Lucca Comics & Caos, ok. Ma Lucca?

Per quanto le reazioni emotive, in un contesto da sempre abitato dal fandom – qui la vera trasversalità identitaria di LC&G, tra comics, games, RPG, narrativa – abbiano acceso sui social network gli animi dei geek più reattivi, tutto è in realtà andato liscio: nessun incidente. Niente infortuni di cosplayer (Lucca 2010), niente presunti furti di gasolio con sversamenti (Lucca 2012), niente strattonamenti o episodi di ordinario bullismo fra teenager (Napoli Comicon 2013). Nonostante la calca, non si ha notizia che di qualche lieve mancamento, e di nessuna rissa scatenata da canonici spintoni in code ecc. Qualcosa di cui è lecito persino sorprendersi – complimentandosi con i visitatori – come ha fatto un cittadino lucchese, inviando una lettera a Repubblica in proposito.

Dunque niente incidenti, ma tanta stanchezza nei visitatori e negli operatori, però, quella sì: hotel introvabili nell’arco di due o tre province, problemi di parcheggio, problemi di speculazione da parte di (alcuni) ristoratori e albergatori, “record di scontrini non fatti” da molti commercianti, code stradali che nemmeno più ai concerti di Madonna, code in biglietteria più lunghe che al Salone del Mobile, taxi più rari di un Tex n.1 originale. Adolescenti e ventenni se ne sono fatti un baffo, i trentenni imprecavano, i quarantenni più nerd hanno resistito a fatica – ma per tutti passare da LC&G ha significato spendere energie superiori a tanti, forse troppi, festival e fiere di qualsivoglia tipo. E questo mi pare sia sintomo di un problema reale. Non tanto (non solo) per l’organizzazione, quanto per la città di Lucca nel complesso, percepita come vicina al limite delle sue possibilità di ‘tenuta’ logistica. Senza investimenti seri in infrastrutture e servizi, il brillante futuro di LC&G potrebbe incagliarsi in qualche scoglio gestionale di troppo.

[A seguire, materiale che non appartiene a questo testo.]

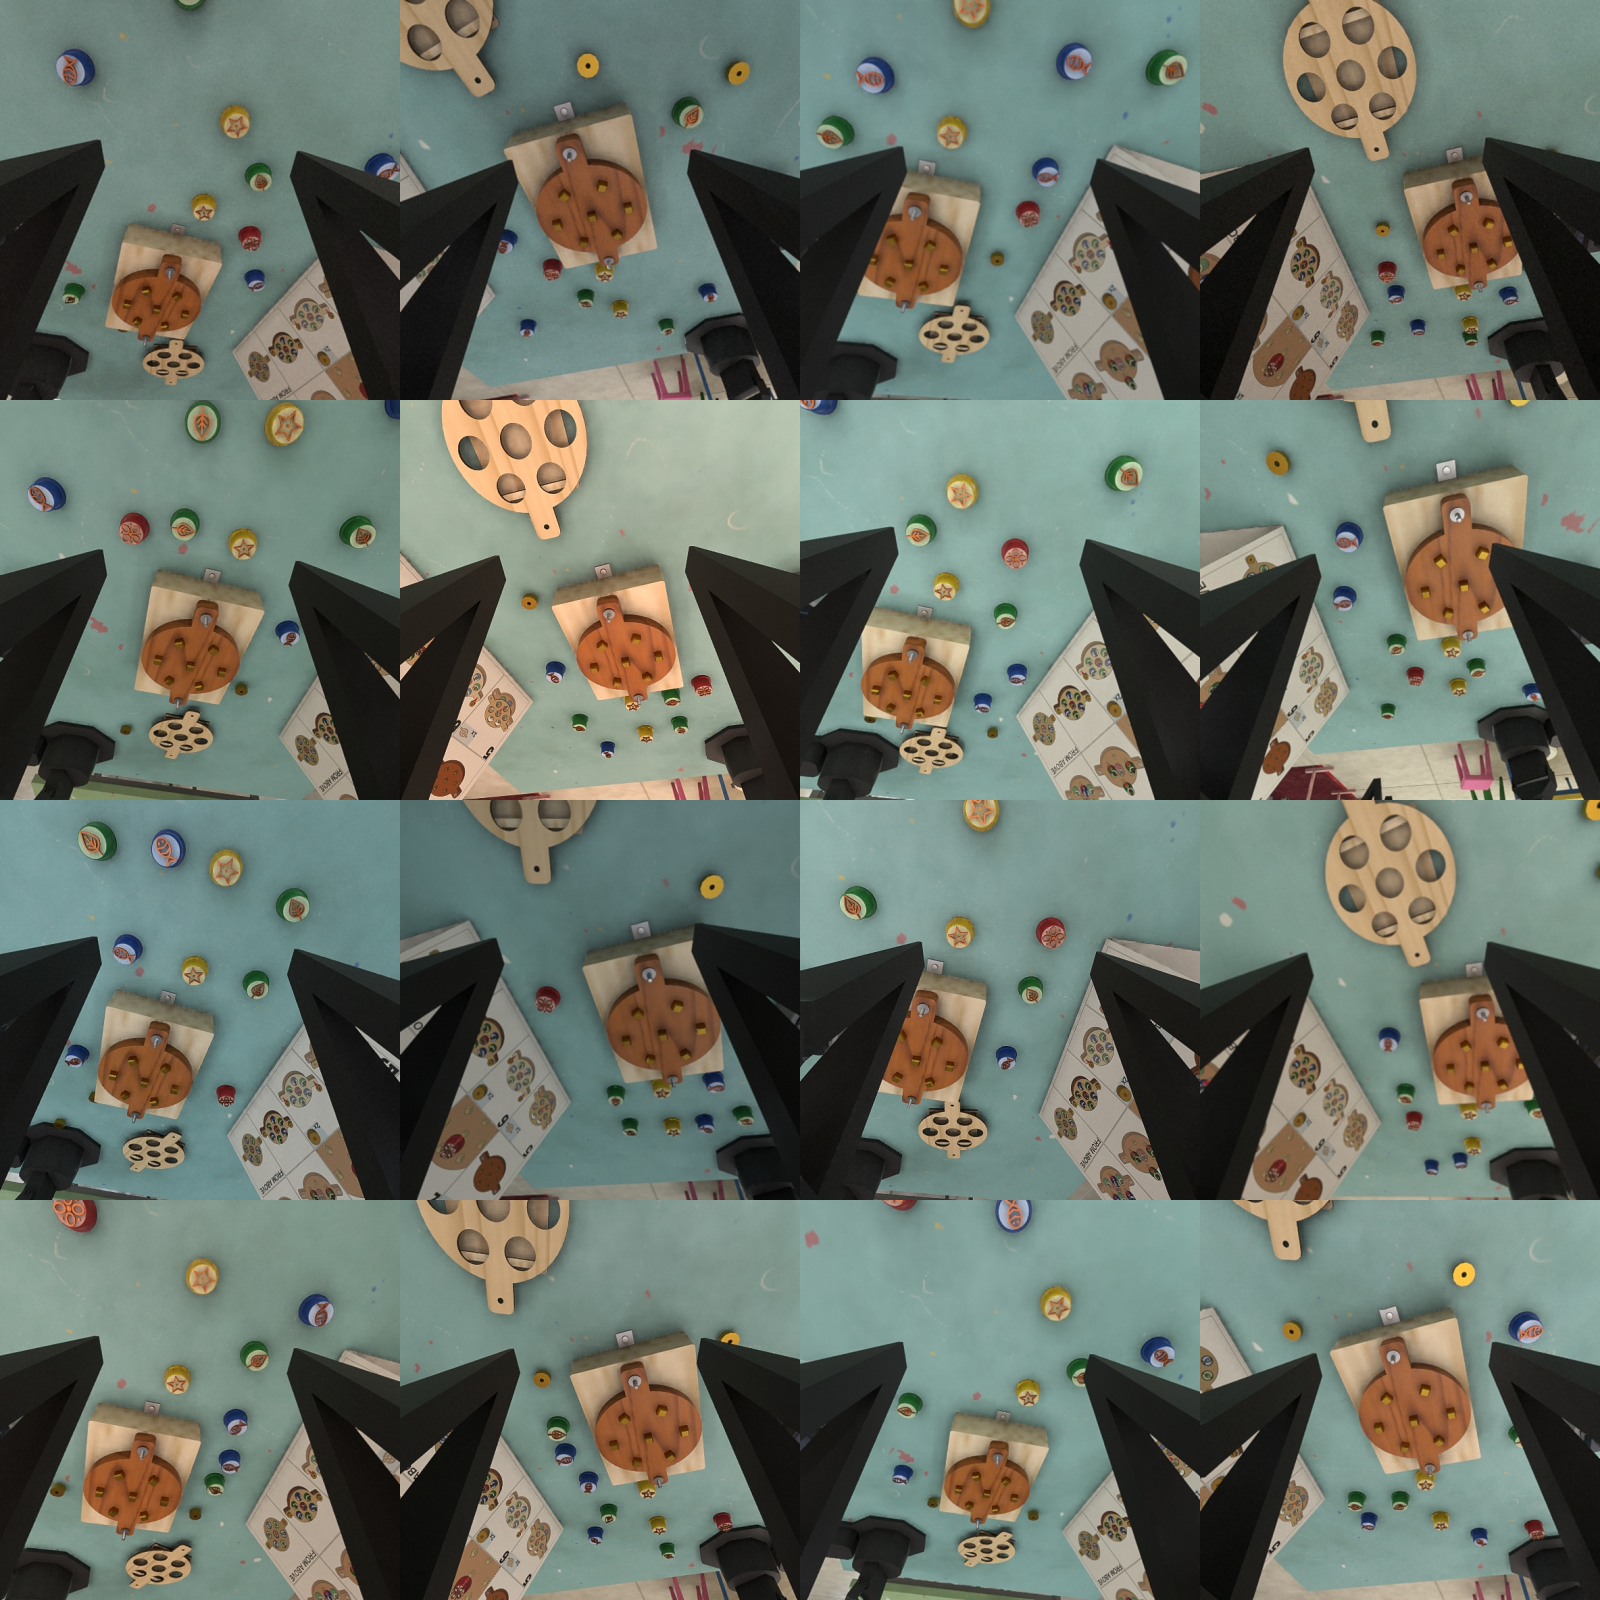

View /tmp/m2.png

Fumetto anch’io? No, tu no.

Una delle conseguenze di un simile – per quanto festoso – caos, è un certo disorientamento. Mi riferisco al disorientamento culturale, espresso con forza proprio da una porzione del mondo del fumetto. La perplessità è la stessa da tempo: “cosa ci faccio io, da fumettòfilo, qui?”. Una domanda che quest’anno ha trovato due generi di risposte. Il primo dei quali, del tutto nuovo.

Tra le notizie di questa annata, infatti, c’è stato l’annuncio da parte di un altro festival, Bilbolbul, che ha comunicato un calendario dell’edizione 2014 per certi versi azzardato: Bilbolbul 2014 si terrà a fine Novembre. Ovvero, tre settimane dopo LC&G. Secondo alcuni, una scelta autolesionista, che potrebbe penalizzarne il successo. Secondo gli organizzatori, è vero il contrario: l’identità fumettòfila di Bilbolbul e quella di Lucca C&G ormai sono talmente distinte da permettere di pensare ai due eventi in termini diversi dalla concorrenza per lo stesso target. Solo pochi anni fa sembrava impensabile, eppure oggi il festival bolognese scommette su un pubblico differente, che potrebbe non risentire troppo dell’offerta lucchese.

La declinazione più tradizionale delle Grandi Perplessità Fumettòfile, invece, è un dibattito pressoché antico: la critica rivolta da alcuni operatori ‘puristi’ all’accostamento tra il fumetto e altri settori. Una critica che spesso individua nei cosplayers il simbolo chiave di questo (dicunt) ininteressante pot-pourri culturale. [Inciso per gli smemorati: andatevi a rileggere l’intervento di Makkox un anno fa]. Cito ad esempio Pino Rinaldi: “essendo un purista vorrei che alle mostre e fiere di fumetti partecipassero appassionati del settore”.

D’altro canto, si sa: c’è ancora gente che ritiene che i cultori di Chris Ware e i cosplayer di The Walking Dead non possano – non debbano – convivere. Legittimo. Ma #sapevatelo: il talento dei creatori della cultura popolare dei nostri tempi – quelli che Walt Disney chiamava imagineers… tipo J.J. Abrams – nasce proprio da questo. Come ha ben sintetizzato David Gauntlett in uno dei testi più belli della riflessione su media e cultura dei nostri tempi, Making is connecting (in italiano, La società dei makers): creare è mettere insieme, accostare, costruire legami. Al solito, la cultura popolare di oggi infastidisce – lasciando spaesati – chi coltiva l’idea della cultura popolare di ieri.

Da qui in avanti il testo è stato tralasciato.